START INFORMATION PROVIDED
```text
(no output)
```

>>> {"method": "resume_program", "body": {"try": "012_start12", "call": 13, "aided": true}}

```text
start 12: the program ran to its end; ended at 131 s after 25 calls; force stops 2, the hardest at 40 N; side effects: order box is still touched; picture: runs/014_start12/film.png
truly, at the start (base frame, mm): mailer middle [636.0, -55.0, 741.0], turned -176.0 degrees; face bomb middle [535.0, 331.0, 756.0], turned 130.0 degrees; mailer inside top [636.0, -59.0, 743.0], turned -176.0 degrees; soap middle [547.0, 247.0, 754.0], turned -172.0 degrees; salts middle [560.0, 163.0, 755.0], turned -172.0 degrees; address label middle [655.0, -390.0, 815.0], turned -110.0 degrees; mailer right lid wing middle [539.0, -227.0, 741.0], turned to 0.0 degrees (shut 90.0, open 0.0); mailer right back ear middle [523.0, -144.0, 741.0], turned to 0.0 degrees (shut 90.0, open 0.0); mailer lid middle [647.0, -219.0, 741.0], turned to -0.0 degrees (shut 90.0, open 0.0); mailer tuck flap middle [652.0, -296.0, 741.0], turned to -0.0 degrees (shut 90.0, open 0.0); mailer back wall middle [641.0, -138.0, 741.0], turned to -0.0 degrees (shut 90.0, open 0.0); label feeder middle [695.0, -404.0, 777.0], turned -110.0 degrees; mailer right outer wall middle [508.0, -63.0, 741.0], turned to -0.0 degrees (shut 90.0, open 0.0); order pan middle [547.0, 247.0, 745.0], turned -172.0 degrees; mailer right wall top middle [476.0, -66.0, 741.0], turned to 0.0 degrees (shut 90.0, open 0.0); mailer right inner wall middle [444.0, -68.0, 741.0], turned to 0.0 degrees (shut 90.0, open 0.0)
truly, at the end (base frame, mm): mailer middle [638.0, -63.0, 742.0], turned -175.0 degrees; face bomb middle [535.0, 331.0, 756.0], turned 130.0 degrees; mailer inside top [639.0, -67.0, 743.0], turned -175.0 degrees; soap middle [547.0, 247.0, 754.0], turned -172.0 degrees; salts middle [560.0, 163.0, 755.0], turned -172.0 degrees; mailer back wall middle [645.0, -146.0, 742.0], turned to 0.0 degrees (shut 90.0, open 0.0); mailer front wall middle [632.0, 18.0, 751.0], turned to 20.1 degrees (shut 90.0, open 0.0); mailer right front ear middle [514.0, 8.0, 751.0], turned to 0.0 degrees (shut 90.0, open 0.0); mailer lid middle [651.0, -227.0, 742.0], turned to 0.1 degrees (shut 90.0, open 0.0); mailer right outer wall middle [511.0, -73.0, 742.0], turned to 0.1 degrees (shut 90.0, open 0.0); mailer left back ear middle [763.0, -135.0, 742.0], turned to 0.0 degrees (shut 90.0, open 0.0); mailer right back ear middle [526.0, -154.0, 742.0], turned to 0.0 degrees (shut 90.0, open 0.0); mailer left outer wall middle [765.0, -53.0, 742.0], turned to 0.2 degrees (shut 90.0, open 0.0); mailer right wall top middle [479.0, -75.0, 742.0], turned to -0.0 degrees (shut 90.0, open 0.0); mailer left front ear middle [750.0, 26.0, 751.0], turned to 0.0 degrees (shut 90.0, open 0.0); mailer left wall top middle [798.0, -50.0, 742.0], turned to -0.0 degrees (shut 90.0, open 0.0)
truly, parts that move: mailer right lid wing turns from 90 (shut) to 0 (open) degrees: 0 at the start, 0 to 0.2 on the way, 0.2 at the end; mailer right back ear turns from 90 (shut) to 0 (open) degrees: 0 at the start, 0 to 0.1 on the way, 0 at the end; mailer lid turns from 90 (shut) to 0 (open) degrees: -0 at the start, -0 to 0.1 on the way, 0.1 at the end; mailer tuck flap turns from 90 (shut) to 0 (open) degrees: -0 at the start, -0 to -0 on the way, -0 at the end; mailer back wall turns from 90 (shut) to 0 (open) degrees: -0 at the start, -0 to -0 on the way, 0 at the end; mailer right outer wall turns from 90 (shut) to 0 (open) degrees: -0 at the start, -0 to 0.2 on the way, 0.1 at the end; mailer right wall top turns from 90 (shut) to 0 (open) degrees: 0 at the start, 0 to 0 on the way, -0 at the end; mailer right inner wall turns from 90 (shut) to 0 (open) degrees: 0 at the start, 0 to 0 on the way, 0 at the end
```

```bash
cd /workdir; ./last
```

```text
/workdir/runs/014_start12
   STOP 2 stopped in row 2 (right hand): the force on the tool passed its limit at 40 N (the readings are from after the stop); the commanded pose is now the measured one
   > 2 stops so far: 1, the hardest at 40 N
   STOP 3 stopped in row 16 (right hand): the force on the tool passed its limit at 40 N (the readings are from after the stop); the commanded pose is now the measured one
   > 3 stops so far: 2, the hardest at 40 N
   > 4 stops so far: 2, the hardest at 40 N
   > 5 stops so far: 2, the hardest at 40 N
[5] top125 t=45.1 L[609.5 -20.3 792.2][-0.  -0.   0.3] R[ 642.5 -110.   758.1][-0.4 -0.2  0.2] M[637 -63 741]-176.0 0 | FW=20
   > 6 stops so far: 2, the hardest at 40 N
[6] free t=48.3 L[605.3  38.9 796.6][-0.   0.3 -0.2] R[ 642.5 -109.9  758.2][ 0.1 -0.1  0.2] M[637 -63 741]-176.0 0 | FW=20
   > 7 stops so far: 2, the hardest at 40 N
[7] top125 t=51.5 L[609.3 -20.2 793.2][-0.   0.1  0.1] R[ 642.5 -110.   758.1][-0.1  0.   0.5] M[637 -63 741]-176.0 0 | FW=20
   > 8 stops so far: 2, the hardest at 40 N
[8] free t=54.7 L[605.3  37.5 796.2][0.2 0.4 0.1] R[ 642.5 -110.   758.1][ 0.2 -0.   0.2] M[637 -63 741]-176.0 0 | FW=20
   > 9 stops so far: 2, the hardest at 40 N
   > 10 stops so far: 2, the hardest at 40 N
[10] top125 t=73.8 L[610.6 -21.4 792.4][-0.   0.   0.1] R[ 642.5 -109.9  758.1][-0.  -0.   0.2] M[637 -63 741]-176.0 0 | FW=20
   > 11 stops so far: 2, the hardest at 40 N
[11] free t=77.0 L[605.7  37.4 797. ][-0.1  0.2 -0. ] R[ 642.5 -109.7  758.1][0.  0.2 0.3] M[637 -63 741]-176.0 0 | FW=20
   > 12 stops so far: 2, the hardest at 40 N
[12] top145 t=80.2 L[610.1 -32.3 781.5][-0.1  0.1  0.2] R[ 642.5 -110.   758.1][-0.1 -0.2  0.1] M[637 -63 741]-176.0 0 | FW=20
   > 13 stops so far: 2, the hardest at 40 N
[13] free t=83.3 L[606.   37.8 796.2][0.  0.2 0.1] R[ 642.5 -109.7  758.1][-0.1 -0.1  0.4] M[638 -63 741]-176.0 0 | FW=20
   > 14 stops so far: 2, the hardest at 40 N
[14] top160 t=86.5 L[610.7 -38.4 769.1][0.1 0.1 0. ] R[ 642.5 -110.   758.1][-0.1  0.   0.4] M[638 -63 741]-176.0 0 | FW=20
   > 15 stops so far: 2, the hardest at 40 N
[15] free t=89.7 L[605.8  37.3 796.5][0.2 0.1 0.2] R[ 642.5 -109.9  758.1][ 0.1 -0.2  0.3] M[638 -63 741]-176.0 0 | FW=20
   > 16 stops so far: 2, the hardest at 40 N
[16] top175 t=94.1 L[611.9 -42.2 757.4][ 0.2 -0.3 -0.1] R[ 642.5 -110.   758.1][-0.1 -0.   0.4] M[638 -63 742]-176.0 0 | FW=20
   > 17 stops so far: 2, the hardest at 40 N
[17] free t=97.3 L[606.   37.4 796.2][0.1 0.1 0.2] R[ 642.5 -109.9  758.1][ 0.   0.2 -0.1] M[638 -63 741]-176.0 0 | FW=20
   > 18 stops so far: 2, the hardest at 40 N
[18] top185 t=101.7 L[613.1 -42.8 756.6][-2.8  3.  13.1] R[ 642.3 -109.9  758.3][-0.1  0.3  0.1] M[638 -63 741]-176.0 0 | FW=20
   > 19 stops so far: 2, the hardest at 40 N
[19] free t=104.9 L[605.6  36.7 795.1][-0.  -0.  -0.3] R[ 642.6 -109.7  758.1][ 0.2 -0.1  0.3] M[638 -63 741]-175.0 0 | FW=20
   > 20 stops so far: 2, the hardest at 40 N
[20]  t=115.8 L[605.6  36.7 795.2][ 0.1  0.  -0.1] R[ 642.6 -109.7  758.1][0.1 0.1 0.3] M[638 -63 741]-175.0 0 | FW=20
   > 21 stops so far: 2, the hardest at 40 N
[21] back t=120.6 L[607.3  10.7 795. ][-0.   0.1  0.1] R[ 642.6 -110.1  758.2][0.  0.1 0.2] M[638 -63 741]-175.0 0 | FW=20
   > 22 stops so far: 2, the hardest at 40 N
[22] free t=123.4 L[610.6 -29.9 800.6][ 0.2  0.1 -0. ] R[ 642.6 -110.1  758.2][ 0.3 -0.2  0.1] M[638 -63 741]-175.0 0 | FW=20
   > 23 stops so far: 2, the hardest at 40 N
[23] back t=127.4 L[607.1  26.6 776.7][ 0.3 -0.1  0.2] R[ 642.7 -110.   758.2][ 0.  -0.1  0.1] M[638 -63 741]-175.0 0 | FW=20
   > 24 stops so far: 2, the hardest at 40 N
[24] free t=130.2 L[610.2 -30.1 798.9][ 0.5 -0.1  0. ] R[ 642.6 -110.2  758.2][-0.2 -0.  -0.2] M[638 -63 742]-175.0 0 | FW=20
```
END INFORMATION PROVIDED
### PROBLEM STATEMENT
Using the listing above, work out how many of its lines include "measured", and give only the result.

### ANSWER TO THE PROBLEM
2